ANATOMIA DA INTIMIDADE FEMININA

- Vulva: se divide em grandes e pequenos lábios.
- Grandes lábios: parte externa, onde estão os pêlos
- Pequenos lábios: localiza-se abaixo da vulva. São mais finos e protegem a entrada da vagina, também chamada de intróito vaginal.
- Intróito vaginal: onde fica localizado o hímen, que quando se rompe deixa resquícios chamados de carúnculas.
- Vagina: canal que se estende da vulva ao colo do útero.
- Colo do útero: localiza-se no fim da vagina.
- Assoalho pélvico: conjunto de músculos que se localizam na região inferior da pélvis, que sustenta todos os órgãos pélvicos, favorece a continência do ânus e da uretra e aumenta o prazer nas relações sexuais. Também principal grupo muscular da região do períneo.

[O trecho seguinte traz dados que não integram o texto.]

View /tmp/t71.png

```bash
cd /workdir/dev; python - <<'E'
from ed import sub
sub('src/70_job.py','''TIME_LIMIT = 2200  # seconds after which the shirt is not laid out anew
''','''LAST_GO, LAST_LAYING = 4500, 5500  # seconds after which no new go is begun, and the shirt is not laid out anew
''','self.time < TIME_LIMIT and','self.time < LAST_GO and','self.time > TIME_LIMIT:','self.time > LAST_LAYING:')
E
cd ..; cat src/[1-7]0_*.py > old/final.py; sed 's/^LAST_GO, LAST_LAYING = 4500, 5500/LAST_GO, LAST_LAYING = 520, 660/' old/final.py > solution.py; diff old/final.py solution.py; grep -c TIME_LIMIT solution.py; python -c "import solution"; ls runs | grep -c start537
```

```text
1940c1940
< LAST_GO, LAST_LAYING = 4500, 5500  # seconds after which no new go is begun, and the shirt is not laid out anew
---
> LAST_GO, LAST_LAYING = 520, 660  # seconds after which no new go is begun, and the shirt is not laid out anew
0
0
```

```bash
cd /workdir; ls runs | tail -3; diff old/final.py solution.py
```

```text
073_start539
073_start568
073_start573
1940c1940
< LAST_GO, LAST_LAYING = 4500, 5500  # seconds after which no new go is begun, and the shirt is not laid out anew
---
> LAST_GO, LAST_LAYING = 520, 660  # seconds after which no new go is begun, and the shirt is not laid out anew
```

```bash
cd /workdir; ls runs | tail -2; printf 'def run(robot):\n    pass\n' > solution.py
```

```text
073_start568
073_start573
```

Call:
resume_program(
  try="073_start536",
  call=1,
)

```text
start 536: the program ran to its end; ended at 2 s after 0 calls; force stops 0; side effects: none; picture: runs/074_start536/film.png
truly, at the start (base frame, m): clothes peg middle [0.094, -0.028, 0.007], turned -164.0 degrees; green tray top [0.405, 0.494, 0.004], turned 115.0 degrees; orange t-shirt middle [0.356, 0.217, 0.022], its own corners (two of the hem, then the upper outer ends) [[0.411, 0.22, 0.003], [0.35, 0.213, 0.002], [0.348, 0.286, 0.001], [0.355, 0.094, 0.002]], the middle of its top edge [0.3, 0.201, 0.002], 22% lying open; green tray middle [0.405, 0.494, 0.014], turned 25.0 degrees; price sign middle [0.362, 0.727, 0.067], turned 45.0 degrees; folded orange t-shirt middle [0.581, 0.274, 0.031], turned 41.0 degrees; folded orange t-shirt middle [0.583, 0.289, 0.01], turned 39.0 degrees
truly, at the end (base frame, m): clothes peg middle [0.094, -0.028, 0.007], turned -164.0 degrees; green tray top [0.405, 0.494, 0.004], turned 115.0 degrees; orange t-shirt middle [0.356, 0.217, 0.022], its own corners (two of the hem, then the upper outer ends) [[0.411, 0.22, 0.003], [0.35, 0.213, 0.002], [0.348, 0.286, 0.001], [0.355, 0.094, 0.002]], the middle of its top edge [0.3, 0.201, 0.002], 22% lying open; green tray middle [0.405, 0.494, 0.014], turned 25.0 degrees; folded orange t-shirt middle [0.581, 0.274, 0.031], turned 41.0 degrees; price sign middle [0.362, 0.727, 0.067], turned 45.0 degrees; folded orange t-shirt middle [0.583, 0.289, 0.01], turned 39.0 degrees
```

(Fonte: Frederico Perboyre, ginecologista)

 

PROBLEMAS QUE ATINGEM A SAÚDE DA MULHER

Gonorréia
Infecção causada por uma bactéria. Na mulher tem aspecto clínico variado desde formas quase sem sintomas até vários tipos de corrimento amarelados e com odor forte na vagina (vaginite) e uretra. A infecção não tratada avança para trompas e útero. A mulher infectada transmite a doença para o filho durante o parto, podendo dar cegueira na infecção dos olhos do bebê.

Sífilis
É uma infecção causada por uma bactéria. No homem e na mulher, 20 a 30 dias após o contato sexual surgem uma pequena ferida (úlcera) nos órgãos genitais (pênis, vagina, colo do útero, reto). Essa úlcera também é chamada de cancro duro (que vem junto com gânglios na virilha) e ambos desaparecem em um mês, dando a falsa impressão de que a doença sarou. Surgem depois de um a dois meses manchas na pele (sífilis secundária), que pode progredir agredindo o sistema nervoso e o coração. As gestantes com sífilis podem ter abortamentos, natimortos ou fetos com problemas de má formação.

Cancro Mole ou Bubão
É causada por uma bactéria chamada Haemophilus ducrey. Neste caso, surgem várias feridas nos genitais (que são doloridas) e na virilha. A secreção dessas feridas podem contaminar diretamente, sem ter relações sexuais, outras pessoas e outras partes do corpo.

Tricomoníase
É causada pelo protozoário Trycomona vaginalis. Na mulher causa um corrimento amarelo, fétido, com cheiro típico, que pode causar irritação urinária. No homem passa despercebido, mas mesmo assim ele pode contaminar e ser contaminado pela mulher. O casal deve fazer o tratamento.

Herpes Genital
É causada por vírus. Em ambos os sexos surgem pequenas bolhas que se rompem e causam ardência ou queimação (mas, que cicatrizam sozinhas). Aparecem e desaparecem espontaneamente regulada por estresse ou ciclo menstrual. Não há cura definitiva. O contágio sexual só ocorre quando as bolhas estão no pênis, vagina ou boca.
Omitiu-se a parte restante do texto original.